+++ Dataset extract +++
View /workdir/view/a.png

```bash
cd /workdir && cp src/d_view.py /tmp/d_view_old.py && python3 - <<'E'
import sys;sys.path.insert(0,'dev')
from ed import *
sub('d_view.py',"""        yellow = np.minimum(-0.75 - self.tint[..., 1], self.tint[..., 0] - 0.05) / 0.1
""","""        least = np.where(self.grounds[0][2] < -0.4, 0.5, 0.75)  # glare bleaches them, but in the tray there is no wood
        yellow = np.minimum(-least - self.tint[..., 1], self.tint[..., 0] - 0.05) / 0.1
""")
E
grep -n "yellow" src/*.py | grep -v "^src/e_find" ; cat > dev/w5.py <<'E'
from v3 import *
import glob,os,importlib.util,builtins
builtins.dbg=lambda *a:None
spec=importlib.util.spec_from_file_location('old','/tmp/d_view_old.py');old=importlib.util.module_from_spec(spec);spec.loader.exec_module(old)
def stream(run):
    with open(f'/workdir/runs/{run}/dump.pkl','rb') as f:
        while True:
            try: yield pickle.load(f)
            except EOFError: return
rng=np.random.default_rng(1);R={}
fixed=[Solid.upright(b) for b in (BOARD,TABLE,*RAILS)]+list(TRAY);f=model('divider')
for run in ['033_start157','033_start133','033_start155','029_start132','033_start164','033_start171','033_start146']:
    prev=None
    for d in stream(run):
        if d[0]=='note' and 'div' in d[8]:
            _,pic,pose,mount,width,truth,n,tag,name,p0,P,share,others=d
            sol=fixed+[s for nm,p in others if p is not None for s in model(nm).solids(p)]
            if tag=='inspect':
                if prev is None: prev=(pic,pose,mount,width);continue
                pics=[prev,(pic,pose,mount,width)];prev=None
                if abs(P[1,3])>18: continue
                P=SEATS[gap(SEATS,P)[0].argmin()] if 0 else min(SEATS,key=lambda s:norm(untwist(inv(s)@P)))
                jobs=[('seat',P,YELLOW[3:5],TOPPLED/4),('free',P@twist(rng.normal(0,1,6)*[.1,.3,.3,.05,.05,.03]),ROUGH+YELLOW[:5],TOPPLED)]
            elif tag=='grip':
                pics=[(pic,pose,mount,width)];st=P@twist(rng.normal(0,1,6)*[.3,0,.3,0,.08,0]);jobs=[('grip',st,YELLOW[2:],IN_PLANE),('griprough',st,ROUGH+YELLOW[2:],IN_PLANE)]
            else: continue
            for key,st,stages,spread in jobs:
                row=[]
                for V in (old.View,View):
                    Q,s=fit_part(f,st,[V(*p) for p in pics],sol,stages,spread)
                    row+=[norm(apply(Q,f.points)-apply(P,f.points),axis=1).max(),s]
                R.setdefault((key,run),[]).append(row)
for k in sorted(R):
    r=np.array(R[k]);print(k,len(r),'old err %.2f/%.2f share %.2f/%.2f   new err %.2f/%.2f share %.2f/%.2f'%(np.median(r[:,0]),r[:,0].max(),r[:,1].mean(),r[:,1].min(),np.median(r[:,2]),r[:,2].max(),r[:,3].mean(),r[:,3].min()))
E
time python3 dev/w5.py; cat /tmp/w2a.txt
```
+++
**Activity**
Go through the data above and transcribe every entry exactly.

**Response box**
View /workdir/view/a.png

```bash
cd /workdir && cp src/d_view.py /tmp/d_view_old.py && python3 - <<'E'
import sys;sys.path.insert(0,'dev')
from ed import *
sub('d_view.py',"""        yellow = np.minimum(-0.75 - self.tint[..., 1], self.tint[..., 0] - 0.05) / 0.1
""","""        least = np.where(self.grounds[0][2] < -0.4, 0.5, 0.75)  # glare bleaches them, but in the tray there is no wood
        yellow = np.minimum(-least - self.tint[..., 1], self.tint[..., 0] - 0.05) / 0.1
""")
E
grep -n "yellow" src/*.py | grep -v "^src/e_find" ; cat > dev/w5.py <<'E'
from v3 import *
import glob,os,importlib.util,builtins
builtins.dbg=lambda *a:None
spec=importlib.util.spec_from_file_location('old','/tmp/d_view_old.py');old=importlib.util.module_from_spec(spec);spec.loader.exec_module(old)
def stream(run):
    with open(f'/workdir/runs/{run}/dump.pkl','rb') as f:
        while True:
            try: yield pickle.load(f)
            except EOFError: return
rng=np.random.default_rng(1);R={}
fixed=[Solid.upright(b) for b in (BOARD,TABLE,*RAILS)]+list(TRAY);f=model('divider')
for run in ['033_start157','033_start133','033_start155','029_start132','033_start164','033_start171','033_start146']:
    prev=None
    for d in stream(run):
        if d[0]=='note' and 'div' in d[8]:
            _,pic,pose,mount,width,truth,n,tag,name,p0,P,share,others=d
            sol=fixed+[s for nm,p in others if p is not None for s in model(nm).solids(p)]
            if tag=='inspect':
                if prev is None: prev=(pic,pose,mount,width);continue
                pics=[prev,(pic,pose,mount,width)];prev=None
                if abs(P[1,3])>18: continue
                P=SEATS[gap(SEATS,P)[0].argmin()] if 0 else min(SEATS,key=lambda s:norm(untwist(inv(s)@P)))
                jobs=[('seat',P,YELLOW[3:5],TOPPLED/4),('free',P@twist(rng.normal(0,1,6)*[.1,.3,.3,.05,.05,.03]),ROUGH+YELLOW[:5],TOPPLED)]
            elif tag=='grip':
                pics=[(pic,pose,mount,width)];st=P@twist(rng.normal(0,1,6)*[.3,0,.3,0,.08,0]);jobs=[('grip',st,YELLOW[2:],IN_PLANE),('griprough',st,ROUGH+YELLOW[2:],IN_PLANE)]
            else: continue
            for key,st,stages,spread in jobs:
                row=[]
                for V in (old.View,View):
                    Q,s=fit_part(f,st,[V(*p) for p in pics],sol,stages,spread)
                    row+=[norm(apply(Q,f.points)-apply(P,f.points),axis=1).max(),s]
                R.setdefault((key,run),[]).append(row)
for k in sorted(R):
    r=np.array(R[k]);print(k,len(r),'old err %.2f/%.2f share %.2f/%.2f   new err %.2f/%.2f share %.2f/%.2f'%(np.median(r[:,0]),r[:,0].max(),r[:,1].mean(),r[:,1].min(),np.median(r[:,2]),r[:,2].max(),r[:,3].mean(),r[:,3].min()))
E
time python3 dev/w5.py; cat /tmp/w2a.txt
```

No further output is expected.